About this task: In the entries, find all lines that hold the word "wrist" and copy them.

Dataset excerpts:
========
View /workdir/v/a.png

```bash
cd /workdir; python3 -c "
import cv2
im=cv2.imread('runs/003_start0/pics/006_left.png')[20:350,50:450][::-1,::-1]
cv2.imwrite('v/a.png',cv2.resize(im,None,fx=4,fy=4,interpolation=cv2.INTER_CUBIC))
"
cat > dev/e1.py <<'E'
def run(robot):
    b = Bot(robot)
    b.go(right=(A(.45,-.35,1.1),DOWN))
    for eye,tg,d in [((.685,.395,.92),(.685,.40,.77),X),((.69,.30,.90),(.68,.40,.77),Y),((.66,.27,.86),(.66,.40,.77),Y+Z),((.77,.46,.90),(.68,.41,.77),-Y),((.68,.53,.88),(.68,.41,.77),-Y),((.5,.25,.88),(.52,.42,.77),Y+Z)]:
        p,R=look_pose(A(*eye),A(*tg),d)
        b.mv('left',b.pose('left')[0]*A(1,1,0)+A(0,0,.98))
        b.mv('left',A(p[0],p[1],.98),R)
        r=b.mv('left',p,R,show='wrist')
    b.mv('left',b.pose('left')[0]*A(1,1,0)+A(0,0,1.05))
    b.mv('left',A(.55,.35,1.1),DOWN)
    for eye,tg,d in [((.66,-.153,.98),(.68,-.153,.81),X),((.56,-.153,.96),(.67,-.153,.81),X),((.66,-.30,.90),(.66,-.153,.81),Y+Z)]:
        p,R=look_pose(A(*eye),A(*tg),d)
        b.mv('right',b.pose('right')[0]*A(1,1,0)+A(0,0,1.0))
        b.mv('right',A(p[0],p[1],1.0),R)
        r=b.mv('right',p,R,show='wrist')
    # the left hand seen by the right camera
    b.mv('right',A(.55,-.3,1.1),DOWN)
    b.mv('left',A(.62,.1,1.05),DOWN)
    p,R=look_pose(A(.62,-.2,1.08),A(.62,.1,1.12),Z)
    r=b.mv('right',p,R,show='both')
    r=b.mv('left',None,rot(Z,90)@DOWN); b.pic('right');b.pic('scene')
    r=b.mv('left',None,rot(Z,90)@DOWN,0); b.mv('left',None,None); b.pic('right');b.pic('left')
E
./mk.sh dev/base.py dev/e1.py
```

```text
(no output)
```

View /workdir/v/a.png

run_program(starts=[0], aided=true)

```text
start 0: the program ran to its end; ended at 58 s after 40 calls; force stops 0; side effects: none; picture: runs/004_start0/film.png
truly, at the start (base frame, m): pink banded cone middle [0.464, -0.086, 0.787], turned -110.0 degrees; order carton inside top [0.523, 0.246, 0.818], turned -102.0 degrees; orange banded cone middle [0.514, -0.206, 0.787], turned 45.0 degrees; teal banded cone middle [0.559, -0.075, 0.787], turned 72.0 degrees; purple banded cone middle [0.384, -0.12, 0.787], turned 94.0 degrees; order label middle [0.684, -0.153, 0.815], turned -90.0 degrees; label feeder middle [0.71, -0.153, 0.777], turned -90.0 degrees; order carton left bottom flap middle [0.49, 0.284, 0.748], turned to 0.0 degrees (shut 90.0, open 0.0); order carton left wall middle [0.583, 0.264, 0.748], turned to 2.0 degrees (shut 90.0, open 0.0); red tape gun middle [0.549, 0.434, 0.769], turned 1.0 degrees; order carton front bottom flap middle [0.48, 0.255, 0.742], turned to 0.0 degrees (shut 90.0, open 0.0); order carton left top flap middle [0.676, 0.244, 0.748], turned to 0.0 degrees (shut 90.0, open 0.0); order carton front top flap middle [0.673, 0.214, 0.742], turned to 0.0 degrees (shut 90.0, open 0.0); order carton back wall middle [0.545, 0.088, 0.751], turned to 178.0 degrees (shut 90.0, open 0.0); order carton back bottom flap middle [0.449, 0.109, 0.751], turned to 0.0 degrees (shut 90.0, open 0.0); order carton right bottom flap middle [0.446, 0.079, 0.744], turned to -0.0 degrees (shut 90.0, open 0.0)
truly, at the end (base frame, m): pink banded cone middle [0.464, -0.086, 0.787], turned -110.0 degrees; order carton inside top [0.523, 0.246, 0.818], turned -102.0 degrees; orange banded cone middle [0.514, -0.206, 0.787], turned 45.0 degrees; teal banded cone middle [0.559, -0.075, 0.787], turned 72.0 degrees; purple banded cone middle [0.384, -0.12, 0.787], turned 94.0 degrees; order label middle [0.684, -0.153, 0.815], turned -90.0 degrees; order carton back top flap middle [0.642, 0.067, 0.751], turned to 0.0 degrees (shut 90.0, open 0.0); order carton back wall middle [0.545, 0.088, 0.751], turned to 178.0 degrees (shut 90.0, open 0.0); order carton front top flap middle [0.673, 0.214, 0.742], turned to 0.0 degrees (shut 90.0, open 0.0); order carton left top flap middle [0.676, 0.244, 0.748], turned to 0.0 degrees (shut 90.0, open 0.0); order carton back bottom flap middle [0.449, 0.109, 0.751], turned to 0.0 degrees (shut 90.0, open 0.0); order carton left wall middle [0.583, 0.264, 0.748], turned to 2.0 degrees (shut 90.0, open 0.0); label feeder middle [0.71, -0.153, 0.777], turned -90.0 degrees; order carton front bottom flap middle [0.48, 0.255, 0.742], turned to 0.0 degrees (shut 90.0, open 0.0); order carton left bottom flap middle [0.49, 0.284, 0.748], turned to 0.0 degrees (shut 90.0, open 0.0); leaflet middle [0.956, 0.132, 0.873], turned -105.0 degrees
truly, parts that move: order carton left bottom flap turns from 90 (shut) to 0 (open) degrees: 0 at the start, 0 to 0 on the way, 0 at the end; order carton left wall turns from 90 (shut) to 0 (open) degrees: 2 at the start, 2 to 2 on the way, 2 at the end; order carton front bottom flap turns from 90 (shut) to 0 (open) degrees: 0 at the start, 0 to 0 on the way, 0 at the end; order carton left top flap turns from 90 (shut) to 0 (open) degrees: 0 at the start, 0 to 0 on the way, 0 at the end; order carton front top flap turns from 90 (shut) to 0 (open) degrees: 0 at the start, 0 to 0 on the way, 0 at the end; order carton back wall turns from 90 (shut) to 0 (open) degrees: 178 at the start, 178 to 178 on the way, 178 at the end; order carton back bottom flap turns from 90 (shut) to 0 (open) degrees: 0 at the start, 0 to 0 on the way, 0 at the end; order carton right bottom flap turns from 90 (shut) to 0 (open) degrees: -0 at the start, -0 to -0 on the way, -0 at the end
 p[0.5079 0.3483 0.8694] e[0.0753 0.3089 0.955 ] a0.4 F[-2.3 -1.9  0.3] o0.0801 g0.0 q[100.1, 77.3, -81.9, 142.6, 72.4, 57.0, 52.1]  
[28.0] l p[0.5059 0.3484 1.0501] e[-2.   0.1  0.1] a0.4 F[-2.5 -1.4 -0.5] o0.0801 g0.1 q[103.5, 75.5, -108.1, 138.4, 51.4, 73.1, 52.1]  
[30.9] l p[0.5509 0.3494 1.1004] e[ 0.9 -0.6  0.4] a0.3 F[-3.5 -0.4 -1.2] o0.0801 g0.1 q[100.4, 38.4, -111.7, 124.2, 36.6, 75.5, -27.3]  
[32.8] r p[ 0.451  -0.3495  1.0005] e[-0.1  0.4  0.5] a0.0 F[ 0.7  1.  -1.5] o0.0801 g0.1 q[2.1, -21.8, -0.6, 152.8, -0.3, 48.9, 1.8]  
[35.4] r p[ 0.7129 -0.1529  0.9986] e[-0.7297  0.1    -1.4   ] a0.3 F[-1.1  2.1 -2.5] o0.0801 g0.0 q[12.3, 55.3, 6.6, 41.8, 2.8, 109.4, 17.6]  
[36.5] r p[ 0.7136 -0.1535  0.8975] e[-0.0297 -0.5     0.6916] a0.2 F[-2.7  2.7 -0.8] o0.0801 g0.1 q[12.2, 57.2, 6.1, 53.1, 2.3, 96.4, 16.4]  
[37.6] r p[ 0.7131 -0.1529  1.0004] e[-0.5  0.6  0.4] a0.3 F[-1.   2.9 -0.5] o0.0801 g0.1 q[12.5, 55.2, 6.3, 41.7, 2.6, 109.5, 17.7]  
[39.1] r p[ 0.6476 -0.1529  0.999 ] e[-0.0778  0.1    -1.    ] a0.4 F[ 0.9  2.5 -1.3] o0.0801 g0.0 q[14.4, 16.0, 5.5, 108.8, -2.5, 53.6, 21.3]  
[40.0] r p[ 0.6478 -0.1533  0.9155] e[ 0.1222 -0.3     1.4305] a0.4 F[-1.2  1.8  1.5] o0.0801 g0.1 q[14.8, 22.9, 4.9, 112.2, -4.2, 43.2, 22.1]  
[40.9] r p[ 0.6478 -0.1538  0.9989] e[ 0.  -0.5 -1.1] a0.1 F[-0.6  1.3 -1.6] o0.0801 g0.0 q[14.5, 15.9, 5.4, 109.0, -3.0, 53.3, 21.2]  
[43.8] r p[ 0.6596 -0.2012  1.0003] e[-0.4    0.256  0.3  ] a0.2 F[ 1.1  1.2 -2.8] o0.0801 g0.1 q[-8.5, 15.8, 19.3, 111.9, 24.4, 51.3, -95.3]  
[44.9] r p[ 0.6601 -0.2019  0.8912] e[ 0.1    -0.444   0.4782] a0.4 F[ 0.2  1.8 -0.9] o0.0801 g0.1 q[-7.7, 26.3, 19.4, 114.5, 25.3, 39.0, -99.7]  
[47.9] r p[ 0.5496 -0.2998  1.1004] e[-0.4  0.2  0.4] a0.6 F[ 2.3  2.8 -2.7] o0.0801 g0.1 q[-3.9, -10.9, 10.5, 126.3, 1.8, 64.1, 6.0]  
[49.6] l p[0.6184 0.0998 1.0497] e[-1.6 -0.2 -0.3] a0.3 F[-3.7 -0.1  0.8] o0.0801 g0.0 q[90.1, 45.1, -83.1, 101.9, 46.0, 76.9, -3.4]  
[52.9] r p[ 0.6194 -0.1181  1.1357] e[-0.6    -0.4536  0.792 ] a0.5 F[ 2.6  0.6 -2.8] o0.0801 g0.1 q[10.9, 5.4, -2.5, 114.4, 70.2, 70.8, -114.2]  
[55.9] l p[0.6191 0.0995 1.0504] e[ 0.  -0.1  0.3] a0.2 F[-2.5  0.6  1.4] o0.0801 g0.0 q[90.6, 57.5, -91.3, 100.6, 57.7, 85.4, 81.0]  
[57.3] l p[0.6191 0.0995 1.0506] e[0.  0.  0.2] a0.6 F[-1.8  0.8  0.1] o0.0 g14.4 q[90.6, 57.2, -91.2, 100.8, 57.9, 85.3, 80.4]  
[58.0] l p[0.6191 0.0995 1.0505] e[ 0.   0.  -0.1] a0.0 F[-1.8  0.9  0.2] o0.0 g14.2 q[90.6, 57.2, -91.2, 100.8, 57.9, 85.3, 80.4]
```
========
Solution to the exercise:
        r=b.mv('left',p,R,show='wrist')
        r=b.mv('right',p,R,show='wrist')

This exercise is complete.